What is naive? I don't quite follow you. Since you're so worldly and educated ;) What would you suggest be done about inequality if not taxation of wealth and stronger representation of the "normal people"?


The vast majority of wealth is concentrated in a very small number of people - and not directly attributable to those people - due to local and international tax avoidance.

If I’m so smart what is my simple and obvious solution to this global catastrophe? It’s pretty damn hard to put it all on me to solve in one hacker news comment. Sheesh.


>The vast majority of wealth is concentrated in a very small number of people - and not directly attributable to those people - due to local and international tax avoidance.

Yes, this is known. I just asked you to clarify what it was I said that is so naieve?


You asked two questions. Sorry if I answered the wrong one.

I think when the person above suggested eating the rich you literally believed them and you’ve been on a misguided tear ever since. There’s little I can do to help you, but by god I’m glad I tried. Best wishes.


This isn’t an adverserial exchange my friend.

I’m sorry if I got on your nerve with the “worldly and educated” jab, but you were (and have continued to be) quite condescending in your responses.

Have a nice day :)


Um ok.

Backing up a little and answering your next question.

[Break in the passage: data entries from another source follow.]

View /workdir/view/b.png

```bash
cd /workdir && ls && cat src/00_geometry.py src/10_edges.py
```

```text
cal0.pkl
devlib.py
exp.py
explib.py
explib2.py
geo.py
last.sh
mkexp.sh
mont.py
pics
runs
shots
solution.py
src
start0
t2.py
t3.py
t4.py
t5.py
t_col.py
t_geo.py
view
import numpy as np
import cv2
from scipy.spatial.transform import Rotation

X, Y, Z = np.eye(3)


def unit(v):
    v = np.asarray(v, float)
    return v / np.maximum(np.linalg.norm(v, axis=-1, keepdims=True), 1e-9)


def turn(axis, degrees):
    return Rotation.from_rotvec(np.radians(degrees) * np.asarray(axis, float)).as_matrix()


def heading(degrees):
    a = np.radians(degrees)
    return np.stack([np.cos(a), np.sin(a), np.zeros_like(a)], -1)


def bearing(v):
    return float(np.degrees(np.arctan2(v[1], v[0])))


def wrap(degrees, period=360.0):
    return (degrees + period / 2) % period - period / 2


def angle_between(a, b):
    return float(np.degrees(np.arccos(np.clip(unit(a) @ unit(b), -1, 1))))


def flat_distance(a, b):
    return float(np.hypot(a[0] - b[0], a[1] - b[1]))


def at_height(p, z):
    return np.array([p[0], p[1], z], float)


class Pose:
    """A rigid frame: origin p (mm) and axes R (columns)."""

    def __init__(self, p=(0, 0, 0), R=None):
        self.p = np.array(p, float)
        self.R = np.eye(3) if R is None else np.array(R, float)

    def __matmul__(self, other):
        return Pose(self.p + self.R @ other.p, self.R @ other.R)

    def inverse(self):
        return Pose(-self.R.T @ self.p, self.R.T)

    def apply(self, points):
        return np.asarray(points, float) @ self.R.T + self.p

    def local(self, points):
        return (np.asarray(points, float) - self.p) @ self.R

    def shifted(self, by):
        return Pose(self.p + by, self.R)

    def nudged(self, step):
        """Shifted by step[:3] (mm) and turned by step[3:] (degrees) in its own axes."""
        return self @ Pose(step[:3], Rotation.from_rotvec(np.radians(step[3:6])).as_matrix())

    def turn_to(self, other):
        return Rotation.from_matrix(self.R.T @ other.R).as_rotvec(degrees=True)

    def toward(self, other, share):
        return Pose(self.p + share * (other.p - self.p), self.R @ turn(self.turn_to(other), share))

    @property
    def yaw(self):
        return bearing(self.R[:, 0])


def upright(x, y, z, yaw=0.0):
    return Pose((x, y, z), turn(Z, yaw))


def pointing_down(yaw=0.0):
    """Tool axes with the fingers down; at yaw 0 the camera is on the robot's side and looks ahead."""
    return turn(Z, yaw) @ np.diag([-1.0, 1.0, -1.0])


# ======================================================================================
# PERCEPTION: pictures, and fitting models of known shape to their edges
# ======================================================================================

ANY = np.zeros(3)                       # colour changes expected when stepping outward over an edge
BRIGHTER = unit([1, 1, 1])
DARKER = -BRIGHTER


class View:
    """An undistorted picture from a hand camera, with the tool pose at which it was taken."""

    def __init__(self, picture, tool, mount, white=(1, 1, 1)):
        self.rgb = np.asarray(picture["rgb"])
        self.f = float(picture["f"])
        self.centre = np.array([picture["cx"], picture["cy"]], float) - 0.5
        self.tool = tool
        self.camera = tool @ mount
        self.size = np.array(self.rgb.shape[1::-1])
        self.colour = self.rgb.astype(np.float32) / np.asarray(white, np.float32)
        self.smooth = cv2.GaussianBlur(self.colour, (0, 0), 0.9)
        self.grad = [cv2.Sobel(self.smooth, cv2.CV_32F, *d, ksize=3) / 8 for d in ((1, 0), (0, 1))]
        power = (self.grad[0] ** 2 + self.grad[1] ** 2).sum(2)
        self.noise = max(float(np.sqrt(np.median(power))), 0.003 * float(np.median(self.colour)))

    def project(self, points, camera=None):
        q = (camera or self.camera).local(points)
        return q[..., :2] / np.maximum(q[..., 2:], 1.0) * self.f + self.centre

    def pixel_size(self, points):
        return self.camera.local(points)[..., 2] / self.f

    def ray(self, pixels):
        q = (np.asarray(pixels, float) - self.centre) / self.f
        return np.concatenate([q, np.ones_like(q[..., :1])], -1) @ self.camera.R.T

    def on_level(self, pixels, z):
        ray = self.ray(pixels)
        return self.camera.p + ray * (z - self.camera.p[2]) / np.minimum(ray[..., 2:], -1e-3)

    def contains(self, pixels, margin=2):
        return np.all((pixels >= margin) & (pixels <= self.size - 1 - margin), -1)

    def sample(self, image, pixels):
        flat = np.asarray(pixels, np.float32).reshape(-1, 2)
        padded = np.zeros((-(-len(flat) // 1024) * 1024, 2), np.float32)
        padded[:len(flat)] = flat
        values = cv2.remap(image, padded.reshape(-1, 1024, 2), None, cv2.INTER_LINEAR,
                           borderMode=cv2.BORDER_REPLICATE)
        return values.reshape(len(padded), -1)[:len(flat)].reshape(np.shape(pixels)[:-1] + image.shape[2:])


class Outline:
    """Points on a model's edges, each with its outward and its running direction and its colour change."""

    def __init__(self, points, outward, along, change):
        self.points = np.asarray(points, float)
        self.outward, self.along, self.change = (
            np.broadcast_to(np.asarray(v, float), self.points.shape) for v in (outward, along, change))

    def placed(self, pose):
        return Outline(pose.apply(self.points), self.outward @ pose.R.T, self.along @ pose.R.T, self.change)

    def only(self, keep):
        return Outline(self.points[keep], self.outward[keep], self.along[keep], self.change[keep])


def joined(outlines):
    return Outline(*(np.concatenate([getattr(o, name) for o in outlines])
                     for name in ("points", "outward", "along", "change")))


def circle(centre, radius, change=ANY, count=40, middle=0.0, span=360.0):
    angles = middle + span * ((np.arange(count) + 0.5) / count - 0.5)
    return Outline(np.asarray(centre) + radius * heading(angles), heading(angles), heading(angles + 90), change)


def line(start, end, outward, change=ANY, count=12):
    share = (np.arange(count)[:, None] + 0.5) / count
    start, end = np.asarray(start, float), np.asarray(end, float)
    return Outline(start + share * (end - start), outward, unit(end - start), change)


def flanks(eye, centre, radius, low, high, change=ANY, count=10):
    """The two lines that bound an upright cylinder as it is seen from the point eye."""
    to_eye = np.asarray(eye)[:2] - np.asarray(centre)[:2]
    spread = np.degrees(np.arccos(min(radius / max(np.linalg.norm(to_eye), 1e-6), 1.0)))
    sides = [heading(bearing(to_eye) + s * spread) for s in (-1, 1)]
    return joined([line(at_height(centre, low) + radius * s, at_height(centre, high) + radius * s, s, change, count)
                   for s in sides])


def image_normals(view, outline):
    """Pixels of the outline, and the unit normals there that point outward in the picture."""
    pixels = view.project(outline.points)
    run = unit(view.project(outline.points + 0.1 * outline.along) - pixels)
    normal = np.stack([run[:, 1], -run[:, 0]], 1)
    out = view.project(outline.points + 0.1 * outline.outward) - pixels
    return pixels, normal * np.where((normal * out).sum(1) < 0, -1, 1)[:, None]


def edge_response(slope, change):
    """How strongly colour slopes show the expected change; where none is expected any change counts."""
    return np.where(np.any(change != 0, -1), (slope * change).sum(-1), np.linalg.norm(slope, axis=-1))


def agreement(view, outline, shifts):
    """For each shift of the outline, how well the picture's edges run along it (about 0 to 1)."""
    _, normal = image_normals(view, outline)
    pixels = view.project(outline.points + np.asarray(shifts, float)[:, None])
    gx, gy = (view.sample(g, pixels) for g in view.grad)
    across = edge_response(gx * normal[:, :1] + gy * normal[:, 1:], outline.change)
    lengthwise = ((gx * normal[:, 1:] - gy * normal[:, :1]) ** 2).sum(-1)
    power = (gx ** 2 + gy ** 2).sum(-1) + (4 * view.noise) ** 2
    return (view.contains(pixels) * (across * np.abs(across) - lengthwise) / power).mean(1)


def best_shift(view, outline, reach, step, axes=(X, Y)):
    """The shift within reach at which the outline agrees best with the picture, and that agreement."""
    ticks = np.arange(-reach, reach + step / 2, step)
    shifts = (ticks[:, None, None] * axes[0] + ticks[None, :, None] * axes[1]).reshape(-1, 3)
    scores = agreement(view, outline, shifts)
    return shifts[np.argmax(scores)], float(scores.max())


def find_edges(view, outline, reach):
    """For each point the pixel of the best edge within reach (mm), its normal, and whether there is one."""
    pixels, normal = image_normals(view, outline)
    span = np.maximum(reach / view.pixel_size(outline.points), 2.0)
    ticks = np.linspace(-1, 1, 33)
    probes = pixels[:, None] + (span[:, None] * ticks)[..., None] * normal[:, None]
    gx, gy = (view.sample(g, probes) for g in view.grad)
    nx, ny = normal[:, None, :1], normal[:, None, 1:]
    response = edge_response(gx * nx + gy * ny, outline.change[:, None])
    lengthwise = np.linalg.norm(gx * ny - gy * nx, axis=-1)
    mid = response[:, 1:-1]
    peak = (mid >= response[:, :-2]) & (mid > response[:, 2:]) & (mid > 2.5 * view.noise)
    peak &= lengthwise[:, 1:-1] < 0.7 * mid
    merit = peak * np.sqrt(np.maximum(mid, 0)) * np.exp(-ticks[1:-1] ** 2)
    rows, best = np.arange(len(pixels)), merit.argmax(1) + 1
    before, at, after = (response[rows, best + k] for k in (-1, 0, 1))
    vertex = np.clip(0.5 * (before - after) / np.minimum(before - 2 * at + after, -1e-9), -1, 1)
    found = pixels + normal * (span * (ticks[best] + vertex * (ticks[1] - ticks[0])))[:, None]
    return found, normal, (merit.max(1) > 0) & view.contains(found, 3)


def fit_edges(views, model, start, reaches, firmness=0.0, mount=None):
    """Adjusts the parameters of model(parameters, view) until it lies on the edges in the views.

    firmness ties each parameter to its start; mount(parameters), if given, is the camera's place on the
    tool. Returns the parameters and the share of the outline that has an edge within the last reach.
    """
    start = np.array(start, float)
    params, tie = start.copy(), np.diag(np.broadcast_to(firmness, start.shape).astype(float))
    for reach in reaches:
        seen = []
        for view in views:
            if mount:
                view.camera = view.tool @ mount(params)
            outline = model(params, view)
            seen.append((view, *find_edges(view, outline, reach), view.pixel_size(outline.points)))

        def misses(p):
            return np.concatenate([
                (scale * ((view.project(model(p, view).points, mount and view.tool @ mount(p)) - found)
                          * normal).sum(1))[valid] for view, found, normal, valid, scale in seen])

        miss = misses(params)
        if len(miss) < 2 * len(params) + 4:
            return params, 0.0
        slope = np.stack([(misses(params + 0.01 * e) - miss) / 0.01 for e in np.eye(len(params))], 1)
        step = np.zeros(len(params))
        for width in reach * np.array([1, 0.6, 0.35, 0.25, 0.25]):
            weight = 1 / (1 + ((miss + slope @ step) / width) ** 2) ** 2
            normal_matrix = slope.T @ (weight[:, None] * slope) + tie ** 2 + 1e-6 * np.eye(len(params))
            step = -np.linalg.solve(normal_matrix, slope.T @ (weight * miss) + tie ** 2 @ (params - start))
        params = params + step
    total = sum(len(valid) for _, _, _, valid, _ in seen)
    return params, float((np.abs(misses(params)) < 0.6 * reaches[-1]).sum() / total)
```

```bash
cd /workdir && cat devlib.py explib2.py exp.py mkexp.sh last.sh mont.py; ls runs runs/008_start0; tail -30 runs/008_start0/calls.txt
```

The naivety is that you say “I know vat is regressive but if it’s a low amount…”

Ok.

First thought I had here was:

What a middle class person considers a low amount of tax on a necessity is not the same as what a poor person considers a low amount of tax on a necessity.

At that point - just pondering that, which is only a preliminary consideration, I think - this person, I like them and I care for them but they are a bit naive. I’m not “adversarial” I’m just a bit sorry, thinking, this dude can’t see past their privilege. Fair enough. I make the same mistake multiple times per day. Genuinely.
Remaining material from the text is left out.